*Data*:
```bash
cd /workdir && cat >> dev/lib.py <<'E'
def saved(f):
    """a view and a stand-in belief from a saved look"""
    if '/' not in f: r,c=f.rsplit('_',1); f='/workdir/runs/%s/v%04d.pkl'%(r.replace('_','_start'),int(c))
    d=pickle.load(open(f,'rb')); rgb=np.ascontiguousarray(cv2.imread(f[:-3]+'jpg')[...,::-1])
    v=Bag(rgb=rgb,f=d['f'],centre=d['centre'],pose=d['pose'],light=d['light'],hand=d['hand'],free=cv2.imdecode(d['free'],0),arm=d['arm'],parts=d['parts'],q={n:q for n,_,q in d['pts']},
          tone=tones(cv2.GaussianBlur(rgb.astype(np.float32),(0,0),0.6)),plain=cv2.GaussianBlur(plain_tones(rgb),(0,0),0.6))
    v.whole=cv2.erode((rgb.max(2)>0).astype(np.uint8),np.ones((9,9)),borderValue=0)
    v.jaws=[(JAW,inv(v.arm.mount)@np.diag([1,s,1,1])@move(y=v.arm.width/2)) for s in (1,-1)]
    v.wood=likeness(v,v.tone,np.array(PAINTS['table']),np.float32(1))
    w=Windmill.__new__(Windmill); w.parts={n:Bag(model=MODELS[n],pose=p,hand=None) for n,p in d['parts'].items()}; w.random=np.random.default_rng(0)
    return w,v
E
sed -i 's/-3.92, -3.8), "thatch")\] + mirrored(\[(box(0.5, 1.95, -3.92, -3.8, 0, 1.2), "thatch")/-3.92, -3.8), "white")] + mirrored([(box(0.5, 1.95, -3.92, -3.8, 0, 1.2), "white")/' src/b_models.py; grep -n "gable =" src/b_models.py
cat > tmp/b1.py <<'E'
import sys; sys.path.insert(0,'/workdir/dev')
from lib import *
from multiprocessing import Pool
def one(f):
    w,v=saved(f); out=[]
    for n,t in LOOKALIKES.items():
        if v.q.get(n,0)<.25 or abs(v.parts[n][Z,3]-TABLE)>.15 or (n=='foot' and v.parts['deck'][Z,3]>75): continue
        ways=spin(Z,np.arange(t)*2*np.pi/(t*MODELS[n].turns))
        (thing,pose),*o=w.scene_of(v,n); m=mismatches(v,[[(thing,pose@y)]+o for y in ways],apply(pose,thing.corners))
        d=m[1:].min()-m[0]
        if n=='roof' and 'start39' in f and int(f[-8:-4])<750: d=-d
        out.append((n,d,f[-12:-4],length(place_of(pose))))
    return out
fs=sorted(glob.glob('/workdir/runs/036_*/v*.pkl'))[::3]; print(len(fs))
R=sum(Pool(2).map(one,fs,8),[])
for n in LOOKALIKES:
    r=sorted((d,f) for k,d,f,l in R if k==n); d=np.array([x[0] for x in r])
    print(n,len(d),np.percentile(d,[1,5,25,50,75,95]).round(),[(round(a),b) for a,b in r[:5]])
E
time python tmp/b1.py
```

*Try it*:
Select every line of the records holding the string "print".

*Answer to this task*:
fs=sorted(glob.glob('/workdir/runs/036_*/v*.pkl'))[::3]; print(len(fs))
    print(n,len(d),np.percentile(d,[1,5,25,50,75,95]).round(),[(round(a),b) for a,b in r[:5]])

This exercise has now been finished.